Conclusion on inventive step
31. Thus, the situation at the priority date was that plug-ins were installed on the merchant's web server. The skilled person might have been aware that their installation and maintenance involved difficulties and their relocation on a central server was possible. However, there was no hint to do so and a prima facie prejudice against doing so which is not rebutted by any of the documents on file. In the Board's judgment, in such circumstances, their re-location cannot be considered to have been obvious.
32. Claim 1 defines, in a certain amount of detail, how the merchant's server is set up to communicate with the MAPS. Prima facie, they look like perfectly normal software structures, but since the provision of the MAPS at all is already a non-obvious step, there is no need to consider whether these details add to the inventive step, and the Board refrains from doing so.
33. The above applies to claim 11 as well as to claim 1.
Further issues
34. The Board has questioned compliance with Articles 84 and 123(2) EPC, but is now persuaded that the application is compliant.
35. In particular, the Board is satisfied that the software layers in the client need not match corresponding layers in the MAPS, though it would often be convenient if they did. In the Board's view, the particular layers and connections set out in the description are optional but convenient ways of organising the software that provide the communication between the merchant's server and the MAPS and between the MAPS and the authenticating servers.
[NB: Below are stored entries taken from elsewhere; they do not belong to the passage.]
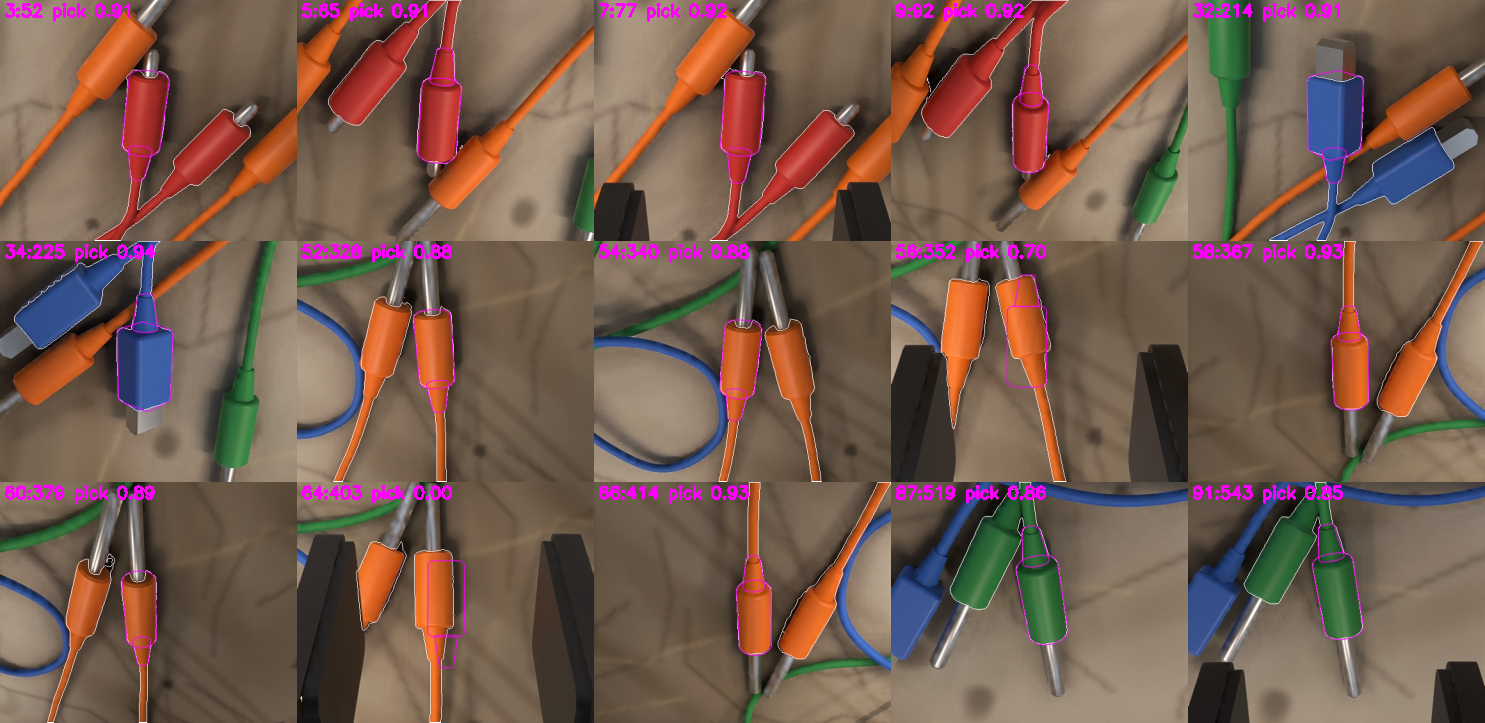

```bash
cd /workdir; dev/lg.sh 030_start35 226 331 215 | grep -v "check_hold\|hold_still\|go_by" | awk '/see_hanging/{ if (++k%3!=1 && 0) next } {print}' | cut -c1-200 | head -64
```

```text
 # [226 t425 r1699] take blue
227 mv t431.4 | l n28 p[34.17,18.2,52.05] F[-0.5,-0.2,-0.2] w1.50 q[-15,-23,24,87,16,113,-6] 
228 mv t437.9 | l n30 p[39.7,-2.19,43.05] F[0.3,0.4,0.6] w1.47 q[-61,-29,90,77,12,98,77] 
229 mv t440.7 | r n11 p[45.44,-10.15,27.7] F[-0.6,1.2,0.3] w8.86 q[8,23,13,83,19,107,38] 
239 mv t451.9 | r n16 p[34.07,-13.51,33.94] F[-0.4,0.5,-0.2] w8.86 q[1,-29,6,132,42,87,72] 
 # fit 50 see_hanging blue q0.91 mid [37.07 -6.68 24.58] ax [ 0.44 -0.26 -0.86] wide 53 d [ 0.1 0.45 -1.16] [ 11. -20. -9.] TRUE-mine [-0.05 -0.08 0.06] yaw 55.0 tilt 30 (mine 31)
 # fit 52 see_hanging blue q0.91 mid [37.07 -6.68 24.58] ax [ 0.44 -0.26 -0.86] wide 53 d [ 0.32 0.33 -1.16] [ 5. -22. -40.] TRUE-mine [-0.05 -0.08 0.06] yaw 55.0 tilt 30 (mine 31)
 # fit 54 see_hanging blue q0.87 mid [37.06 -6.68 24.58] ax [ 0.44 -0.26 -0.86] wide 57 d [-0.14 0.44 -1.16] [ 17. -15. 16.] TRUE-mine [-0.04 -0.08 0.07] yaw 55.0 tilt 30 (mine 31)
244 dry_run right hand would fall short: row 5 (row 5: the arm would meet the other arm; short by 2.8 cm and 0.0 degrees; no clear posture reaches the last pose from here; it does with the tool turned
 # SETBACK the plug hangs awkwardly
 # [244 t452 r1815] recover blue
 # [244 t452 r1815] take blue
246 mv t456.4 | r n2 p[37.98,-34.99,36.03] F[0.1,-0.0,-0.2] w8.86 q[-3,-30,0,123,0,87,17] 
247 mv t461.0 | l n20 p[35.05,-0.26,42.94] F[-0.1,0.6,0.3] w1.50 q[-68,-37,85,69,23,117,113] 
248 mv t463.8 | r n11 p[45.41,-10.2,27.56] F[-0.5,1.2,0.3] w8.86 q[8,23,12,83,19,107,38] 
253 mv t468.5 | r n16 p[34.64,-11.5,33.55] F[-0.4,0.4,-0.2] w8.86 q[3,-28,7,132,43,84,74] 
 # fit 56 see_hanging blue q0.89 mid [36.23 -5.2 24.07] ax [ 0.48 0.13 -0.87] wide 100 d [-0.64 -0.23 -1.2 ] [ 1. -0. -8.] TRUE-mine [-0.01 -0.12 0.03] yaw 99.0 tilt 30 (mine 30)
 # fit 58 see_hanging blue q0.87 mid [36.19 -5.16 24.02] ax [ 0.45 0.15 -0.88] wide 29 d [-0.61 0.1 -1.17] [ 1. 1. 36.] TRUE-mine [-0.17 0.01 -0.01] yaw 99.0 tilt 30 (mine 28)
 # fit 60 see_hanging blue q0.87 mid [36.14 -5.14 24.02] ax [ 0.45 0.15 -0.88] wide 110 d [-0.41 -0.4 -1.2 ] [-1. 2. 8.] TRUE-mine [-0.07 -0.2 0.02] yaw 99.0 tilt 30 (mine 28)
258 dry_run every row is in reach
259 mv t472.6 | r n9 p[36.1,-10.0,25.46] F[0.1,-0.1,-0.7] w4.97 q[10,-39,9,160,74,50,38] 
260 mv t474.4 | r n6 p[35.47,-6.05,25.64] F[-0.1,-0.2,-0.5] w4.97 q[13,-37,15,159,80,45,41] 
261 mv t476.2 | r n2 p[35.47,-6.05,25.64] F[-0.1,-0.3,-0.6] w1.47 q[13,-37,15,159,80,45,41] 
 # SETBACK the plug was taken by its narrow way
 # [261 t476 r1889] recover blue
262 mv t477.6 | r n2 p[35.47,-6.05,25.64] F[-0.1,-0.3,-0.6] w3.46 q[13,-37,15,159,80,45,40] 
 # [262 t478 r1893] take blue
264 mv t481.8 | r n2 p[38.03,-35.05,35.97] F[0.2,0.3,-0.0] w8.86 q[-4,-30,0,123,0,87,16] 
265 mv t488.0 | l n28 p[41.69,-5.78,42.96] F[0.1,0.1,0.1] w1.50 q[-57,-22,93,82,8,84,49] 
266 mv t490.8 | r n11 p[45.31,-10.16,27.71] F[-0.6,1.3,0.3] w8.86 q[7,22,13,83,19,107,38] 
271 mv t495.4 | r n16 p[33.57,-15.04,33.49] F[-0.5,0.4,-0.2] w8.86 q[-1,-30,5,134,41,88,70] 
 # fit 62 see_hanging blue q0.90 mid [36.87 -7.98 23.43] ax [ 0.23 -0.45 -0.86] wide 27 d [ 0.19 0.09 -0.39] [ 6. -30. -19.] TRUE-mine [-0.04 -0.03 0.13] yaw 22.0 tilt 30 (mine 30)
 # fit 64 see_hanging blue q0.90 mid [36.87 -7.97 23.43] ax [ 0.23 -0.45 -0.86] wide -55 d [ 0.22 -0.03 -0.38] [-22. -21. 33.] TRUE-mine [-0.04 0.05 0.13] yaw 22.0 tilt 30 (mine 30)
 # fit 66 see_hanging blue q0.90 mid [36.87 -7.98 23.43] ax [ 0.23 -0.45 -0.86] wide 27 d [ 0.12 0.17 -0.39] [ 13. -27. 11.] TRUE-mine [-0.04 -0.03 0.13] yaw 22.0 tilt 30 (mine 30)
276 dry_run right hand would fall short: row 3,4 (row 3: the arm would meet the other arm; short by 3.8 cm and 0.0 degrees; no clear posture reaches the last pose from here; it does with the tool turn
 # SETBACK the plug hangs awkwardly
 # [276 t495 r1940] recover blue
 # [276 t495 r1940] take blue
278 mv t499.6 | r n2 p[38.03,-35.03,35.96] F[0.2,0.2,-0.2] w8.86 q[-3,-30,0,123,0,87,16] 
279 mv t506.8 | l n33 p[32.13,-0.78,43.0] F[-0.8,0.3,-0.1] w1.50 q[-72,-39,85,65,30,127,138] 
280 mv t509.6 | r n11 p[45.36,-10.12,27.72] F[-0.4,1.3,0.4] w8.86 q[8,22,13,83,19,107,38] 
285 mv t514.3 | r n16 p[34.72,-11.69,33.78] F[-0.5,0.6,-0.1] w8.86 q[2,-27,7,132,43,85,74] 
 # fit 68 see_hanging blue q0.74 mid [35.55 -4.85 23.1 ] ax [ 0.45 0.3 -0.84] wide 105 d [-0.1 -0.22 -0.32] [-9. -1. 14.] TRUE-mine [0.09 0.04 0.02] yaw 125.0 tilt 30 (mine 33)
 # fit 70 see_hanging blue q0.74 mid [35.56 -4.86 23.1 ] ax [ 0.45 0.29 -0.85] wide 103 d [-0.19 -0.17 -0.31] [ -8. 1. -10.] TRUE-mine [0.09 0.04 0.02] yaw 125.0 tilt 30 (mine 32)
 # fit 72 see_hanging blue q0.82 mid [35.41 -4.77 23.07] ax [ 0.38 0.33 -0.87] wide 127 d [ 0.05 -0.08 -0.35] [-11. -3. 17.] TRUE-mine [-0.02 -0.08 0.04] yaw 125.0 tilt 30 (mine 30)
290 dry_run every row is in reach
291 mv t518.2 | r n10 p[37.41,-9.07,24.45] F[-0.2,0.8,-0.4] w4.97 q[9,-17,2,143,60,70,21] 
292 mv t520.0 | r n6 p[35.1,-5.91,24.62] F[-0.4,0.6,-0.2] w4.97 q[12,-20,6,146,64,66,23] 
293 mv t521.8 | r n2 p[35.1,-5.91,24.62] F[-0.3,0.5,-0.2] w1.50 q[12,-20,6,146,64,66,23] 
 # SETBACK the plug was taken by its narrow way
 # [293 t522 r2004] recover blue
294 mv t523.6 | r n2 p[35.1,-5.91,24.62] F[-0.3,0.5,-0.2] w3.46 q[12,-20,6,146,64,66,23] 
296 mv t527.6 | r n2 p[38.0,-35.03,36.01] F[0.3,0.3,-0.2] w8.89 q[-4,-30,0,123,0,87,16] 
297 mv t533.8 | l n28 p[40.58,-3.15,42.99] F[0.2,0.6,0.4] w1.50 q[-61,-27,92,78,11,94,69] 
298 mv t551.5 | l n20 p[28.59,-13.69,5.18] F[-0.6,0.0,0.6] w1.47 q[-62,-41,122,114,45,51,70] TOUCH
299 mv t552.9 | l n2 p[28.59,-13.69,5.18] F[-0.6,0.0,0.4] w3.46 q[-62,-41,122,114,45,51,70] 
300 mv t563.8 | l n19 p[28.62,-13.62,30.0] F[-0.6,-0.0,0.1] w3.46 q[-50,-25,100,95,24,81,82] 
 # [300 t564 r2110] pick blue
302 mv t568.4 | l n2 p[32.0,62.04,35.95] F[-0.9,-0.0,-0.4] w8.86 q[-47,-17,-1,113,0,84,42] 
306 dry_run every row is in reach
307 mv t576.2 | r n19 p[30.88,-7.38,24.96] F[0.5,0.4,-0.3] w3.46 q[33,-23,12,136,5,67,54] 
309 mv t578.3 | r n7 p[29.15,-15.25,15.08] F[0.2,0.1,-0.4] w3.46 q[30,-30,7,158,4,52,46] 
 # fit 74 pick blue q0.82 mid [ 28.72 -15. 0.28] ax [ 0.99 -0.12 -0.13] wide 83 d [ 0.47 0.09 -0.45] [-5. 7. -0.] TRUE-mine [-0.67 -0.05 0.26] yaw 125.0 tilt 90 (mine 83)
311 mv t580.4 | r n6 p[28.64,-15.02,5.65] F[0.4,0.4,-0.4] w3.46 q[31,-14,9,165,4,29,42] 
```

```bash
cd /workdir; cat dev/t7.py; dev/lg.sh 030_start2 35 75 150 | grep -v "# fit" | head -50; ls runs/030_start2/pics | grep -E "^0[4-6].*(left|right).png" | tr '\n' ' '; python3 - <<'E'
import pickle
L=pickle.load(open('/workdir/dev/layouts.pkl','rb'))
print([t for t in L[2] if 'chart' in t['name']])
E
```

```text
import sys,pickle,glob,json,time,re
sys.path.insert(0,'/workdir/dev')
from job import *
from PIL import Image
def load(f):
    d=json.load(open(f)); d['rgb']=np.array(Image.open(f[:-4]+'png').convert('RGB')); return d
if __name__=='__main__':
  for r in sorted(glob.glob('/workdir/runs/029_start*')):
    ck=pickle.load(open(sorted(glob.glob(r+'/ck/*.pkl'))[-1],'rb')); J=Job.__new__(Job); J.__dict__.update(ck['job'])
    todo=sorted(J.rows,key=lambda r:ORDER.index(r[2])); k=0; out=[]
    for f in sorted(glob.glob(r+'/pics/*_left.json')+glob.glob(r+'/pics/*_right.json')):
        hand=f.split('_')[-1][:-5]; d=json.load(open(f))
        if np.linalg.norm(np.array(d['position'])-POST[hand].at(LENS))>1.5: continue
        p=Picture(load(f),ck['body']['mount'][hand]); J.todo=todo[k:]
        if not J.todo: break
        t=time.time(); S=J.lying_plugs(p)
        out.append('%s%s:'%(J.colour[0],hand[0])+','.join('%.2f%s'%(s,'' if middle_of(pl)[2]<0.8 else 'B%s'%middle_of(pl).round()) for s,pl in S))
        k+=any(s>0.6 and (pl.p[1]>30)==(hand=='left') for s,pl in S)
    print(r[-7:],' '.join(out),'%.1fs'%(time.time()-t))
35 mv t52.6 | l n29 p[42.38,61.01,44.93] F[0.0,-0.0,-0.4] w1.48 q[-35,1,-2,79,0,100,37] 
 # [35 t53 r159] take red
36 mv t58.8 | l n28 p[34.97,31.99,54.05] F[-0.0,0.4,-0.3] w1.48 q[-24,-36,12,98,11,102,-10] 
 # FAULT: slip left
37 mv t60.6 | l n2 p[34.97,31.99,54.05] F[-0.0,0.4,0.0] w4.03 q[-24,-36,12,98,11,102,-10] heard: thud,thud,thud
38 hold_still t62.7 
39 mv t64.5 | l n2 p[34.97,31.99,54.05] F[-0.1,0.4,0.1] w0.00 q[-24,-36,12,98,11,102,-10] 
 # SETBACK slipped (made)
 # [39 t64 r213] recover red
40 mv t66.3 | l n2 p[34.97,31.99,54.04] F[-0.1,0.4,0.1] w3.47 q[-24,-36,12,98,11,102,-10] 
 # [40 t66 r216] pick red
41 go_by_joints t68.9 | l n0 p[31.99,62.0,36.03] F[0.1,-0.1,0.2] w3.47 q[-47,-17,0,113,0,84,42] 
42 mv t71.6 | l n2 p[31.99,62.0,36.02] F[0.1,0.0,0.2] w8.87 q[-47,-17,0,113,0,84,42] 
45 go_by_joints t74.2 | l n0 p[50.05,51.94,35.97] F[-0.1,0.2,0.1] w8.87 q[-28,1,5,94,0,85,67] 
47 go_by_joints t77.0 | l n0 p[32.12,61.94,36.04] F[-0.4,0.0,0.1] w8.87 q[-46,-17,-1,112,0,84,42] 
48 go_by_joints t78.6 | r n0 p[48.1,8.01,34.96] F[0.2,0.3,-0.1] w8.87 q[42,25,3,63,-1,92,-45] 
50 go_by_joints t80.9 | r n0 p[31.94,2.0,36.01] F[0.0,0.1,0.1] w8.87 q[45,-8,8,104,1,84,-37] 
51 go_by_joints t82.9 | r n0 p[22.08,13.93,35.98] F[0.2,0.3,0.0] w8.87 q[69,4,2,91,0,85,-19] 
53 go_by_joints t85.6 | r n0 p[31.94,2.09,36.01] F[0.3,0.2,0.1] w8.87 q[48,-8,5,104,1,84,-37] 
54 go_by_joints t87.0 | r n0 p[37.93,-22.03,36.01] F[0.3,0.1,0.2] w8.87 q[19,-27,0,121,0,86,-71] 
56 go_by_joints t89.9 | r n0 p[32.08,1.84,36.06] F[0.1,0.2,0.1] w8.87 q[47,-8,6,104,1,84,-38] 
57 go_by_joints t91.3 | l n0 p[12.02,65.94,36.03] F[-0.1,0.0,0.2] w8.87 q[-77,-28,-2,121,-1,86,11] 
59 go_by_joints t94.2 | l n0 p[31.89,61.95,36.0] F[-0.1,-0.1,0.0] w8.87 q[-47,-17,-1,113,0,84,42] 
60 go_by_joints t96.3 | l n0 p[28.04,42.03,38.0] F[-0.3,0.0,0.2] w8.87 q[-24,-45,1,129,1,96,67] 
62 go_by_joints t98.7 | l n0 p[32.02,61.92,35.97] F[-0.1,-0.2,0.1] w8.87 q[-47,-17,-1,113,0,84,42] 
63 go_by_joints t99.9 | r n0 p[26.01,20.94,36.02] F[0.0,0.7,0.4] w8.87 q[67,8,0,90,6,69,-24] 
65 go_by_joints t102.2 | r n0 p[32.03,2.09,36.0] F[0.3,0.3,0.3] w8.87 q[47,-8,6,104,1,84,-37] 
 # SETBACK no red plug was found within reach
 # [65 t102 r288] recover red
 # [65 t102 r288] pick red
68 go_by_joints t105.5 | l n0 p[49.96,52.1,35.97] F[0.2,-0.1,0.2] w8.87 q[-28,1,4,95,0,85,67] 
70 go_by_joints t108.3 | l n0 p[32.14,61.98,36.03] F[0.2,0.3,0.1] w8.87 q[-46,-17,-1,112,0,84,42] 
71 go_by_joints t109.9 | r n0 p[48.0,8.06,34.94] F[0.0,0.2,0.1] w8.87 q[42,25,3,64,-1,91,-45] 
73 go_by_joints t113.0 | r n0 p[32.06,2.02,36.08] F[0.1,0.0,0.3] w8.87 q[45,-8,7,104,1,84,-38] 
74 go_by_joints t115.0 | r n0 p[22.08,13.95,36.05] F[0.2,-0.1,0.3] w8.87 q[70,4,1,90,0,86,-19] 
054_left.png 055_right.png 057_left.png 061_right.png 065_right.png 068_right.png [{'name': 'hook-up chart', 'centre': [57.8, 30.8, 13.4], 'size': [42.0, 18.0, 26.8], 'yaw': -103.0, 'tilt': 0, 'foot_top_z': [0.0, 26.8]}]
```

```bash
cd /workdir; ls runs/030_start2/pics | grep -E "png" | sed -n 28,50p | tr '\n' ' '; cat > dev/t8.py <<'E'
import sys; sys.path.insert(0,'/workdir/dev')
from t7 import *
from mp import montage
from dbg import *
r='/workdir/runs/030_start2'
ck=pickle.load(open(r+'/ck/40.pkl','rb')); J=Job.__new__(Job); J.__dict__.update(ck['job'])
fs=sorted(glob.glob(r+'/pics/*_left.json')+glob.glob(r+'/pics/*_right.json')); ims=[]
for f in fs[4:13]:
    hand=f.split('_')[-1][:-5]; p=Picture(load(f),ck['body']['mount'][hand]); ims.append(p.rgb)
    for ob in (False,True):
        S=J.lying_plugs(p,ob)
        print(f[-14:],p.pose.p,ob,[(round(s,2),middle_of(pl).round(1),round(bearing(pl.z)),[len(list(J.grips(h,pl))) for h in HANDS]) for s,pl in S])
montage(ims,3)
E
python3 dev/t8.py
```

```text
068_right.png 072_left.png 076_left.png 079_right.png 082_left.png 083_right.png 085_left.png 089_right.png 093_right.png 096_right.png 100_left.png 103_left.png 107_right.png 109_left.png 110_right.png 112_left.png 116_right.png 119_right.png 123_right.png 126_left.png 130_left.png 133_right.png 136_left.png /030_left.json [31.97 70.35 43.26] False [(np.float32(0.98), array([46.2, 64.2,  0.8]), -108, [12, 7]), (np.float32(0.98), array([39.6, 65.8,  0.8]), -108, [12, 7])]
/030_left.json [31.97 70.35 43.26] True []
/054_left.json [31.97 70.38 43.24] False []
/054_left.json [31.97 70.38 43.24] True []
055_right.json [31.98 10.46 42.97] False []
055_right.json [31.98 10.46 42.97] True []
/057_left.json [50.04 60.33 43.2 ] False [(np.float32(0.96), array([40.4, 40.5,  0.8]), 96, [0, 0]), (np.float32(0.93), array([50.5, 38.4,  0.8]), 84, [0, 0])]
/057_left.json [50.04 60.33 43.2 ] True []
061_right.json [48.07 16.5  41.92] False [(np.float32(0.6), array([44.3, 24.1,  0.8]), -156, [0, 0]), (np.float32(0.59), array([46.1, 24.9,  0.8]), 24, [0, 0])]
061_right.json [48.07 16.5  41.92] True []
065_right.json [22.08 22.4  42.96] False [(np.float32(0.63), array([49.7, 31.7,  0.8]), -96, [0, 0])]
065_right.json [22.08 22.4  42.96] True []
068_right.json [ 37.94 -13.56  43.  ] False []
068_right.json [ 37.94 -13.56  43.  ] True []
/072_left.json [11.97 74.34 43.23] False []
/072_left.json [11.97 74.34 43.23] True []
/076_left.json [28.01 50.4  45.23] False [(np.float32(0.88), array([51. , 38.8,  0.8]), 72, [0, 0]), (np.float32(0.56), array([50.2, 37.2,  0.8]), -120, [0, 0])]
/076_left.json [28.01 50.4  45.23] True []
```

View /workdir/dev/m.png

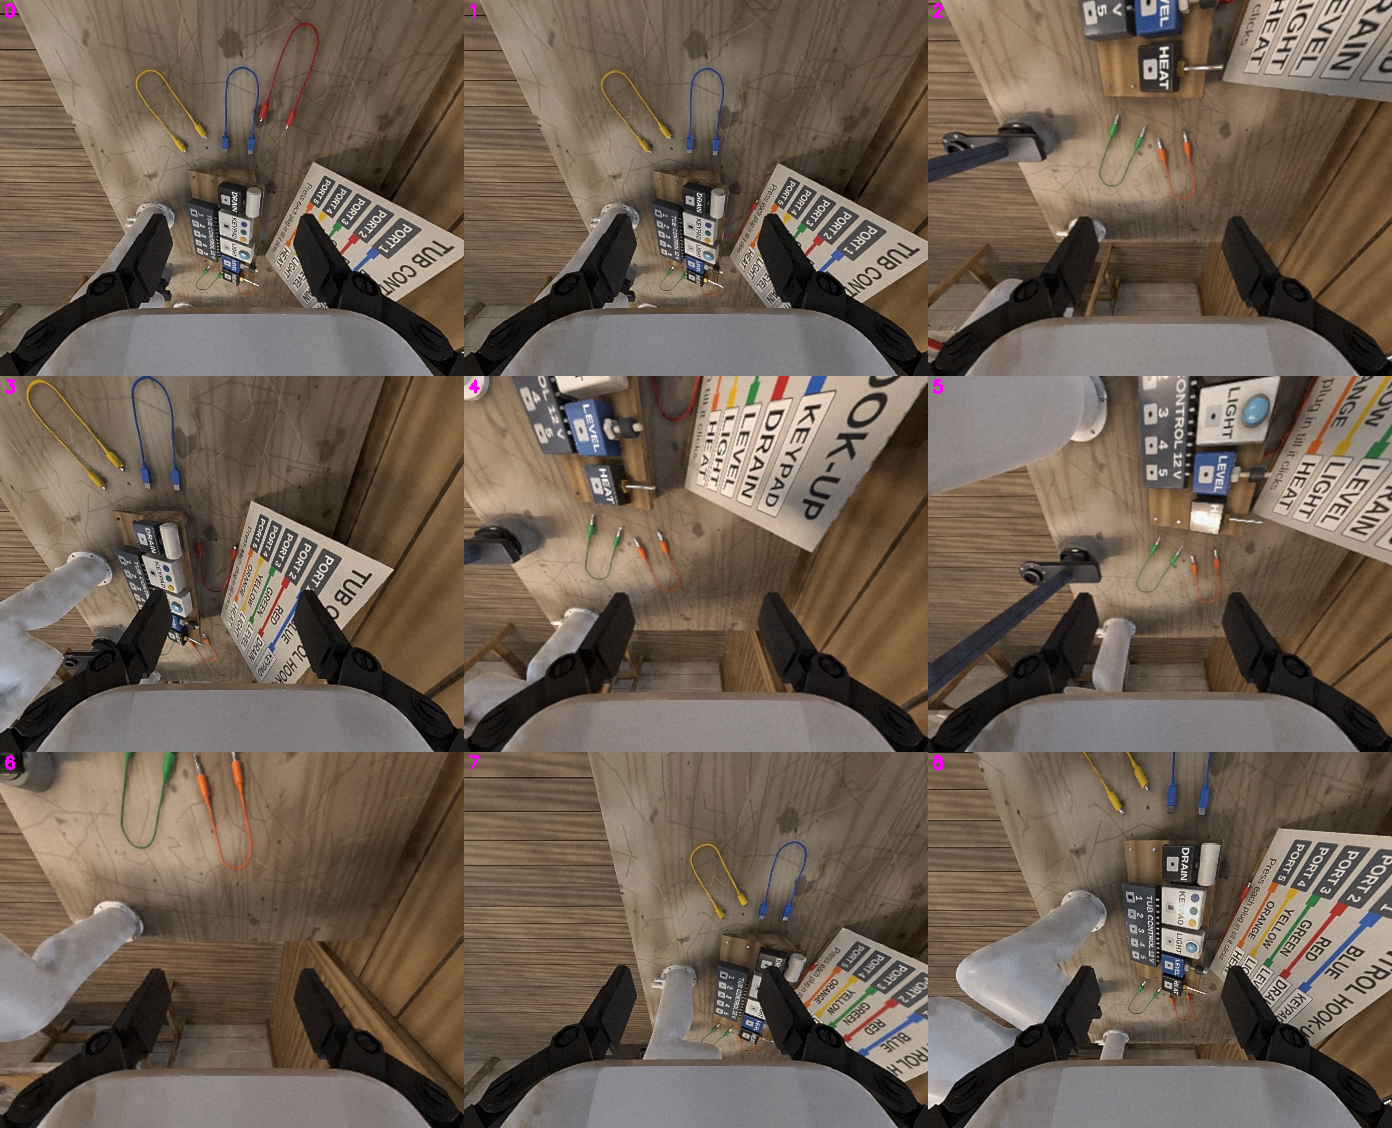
36. The Board is also satisfied that the term "thin client" is a term of art. It is a relative term, but that is harmless in the present case, because the client is "thin" in relation to the MAPS, which bears the main burden of processing.
Conclusion
37. The Board sees nothing that stands in the way of the grant of a European patent. In particular, the claimed subject matters involve an inventive step (Article 56 EPC), are clear (Article 84 EPC), and do not extend beyond the contents of the application as filed (Article 123(2) EPC).
Order
For these reasons it is decided that:
The decision under appeal is set aside.
The case is remitted to the department of first instance with the order to grant a patent on the basis of the following documents:
Claims 1 to 14 of the main request filed during the oral proceedings before the Board.